TENTO Engineerings Porta DAC ist ein sehr ernstzunehmender DAC mit Kopfhörer Verstärker aus der gerade erst gegründeten Schmiede von Tento. Aus einigen Quellen weiß ich, dass die Jungs bei Tento allerdings schon eine ganze Weile am Porta DAC arbeiten, und dies nicht etwa die nächste aus China importierte Billigversion eines vermeidlich hochwertigen DAC ist. Anders als bei den sonstigen Tests gebe ich euch hier nur kurz einen Überblick über die Features und komme später darauf nochmal zurück. Denn hier geht es zuerst einmal um den Klang des Gerätes.

IMG_3530

Der Porta DAC ist ein mobiler Multiband-Digital-Analog-Wandler für Tonsignale. Eingänge in den Porta DAC sind Coax (digital) über einen Adapter sowie USB, Optisch und Bluetooth (mit aptX für 50€ Aufpreis). Ausgänge sind Line Out oder der 3,5mm Kopfhörerausgang an der Vorderseite. Dort lassen sich auch die Quellen umstellen, das Gerät ausschalten und die Lautstärke über einen weit vorstehenden Lautstärkenregler beeinflussen.

Eine große Besonderheit bei diesem DAC ist der eingebaute Li-Ion-Akku, der den Tento porta DAC über einige Stunden (abhängig von der Leistung) mit genug Energie versorgt um ohne Stom Anschluss ein optisches, Bluetooth oder Coax Signal zu wandeln und zu verstärken. Der Porta DAC ist also ausdrücklich für den mobilen Einsatz und für Nutzer mit sehr hohen Ansprüchen an Klangliche Exzellenz ausgelegt.

IMG_3529

Diese Ansprüche bedient er auch in vollem Umfang. Und das mit einigen sehr charakteristischen und interessanten klanglichen Finessen.

Vorab noch ein Wort zu dem AD1866 dual 16-bit DAC mit einem R2R Netzwerk. Das ist ein Chiparchitektur, die schon sehr lange auf dem Markt ist und wesentlich aufwändiger zu produzieren ist als die neueren Chipsets und auch klanglich einige interessante Eigenschaften hat. Bevor jetzt jemand rum schreit: Der DAC schließt an einen 24 Bit Receiver an, kann also auch volle 24 Bit unterstützen.

Ich habe den Porta per USB Verbindung abgehört. USB soll laut Tento etwas härter klingen als der Coax oder optische Eingang.

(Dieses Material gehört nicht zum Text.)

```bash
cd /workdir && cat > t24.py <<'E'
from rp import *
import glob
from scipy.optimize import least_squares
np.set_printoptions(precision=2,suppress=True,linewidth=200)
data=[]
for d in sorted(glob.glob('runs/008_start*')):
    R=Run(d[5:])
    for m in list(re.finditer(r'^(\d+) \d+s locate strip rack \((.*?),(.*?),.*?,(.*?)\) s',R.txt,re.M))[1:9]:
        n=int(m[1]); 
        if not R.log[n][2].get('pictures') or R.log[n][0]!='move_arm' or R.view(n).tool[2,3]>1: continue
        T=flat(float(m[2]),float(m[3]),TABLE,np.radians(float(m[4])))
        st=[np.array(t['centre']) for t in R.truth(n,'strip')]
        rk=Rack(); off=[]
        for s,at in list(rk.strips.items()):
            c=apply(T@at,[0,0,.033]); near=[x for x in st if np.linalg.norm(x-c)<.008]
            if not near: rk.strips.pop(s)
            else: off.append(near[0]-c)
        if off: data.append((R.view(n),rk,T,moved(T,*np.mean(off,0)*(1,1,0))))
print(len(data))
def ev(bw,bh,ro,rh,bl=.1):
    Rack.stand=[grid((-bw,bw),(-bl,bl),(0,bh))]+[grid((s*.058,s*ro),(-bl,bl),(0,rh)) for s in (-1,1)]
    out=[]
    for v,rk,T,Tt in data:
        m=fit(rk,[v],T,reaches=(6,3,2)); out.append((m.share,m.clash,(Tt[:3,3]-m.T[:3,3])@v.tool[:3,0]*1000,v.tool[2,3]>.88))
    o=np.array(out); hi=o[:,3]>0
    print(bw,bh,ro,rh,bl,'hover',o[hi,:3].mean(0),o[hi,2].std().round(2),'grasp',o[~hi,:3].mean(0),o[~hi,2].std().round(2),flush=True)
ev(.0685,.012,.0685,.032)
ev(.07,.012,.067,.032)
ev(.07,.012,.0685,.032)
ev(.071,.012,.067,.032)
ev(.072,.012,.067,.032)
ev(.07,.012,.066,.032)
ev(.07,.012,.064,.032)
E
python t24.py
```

Der Porta DAC klingt ausgesprochen detailreich und liebt die dezente Wiedergabe von Finessen in Musikstücken. Er ist kein Analytiker und will das auch gar nicht sein. Er zeichnet die Klänge allerdings auch alles andere als weich und warm. Er ist irgendwo in der Mitte dieser beiden Extreme. Sein Terrain ist das mobile High-End Hören auf der Couch, vor dem eigenen Receiver oder am Computer. Anspruchsvoller Klang der nicht zu scharf im Ohr liegt.
Die Höhen offenbaren schon die erste interessante Charakteristik: Einen sehr scharfen Low-Cut. Die Höhen fallen bis zu ihrem Cutoff bei 20kHz recht steil ab, was zu einer etwas dezenteren Höhendarstellung führt. Die höhen sind weniger Aggressiv und kleben nicht so sehr im Ohr, sondern stehen deutlich genug im Raum, werden aber nicht hochbetont. Das beeinflusst aber keinesfalls die sehr klare und detailvolle Wiedergabe der Höhen. Selbst feinste Klänge werden noch sehr definiert abgebildet. Besonders gefällt mir hier die Textur der Höhen, die wirklich sehr scharf aber trotzdem eben nicht störend oder analytisch wirkt.

IMG_3537

Die Mitten sind ebenfalls sehr durchsichtig und detailverliebt, stehen allerdings eher neutral im Klangbild. Übermäßige Betonung der Mitten sind hier nicht zu finden. Stimmen stehen dadurch nicht so präsent im Klangbild wie wir das Von Hi-Fi Ausgelegten Geräten eher gewohnt sind. Außerdem sind die Mitten eher weit weg von samtweich, eher sind hier auch feine Ungereimtheiten in der Aufnahme und verschiedene Mikrofoncharakteristiken gut heraushörbar. Die Textur ist sehr fein.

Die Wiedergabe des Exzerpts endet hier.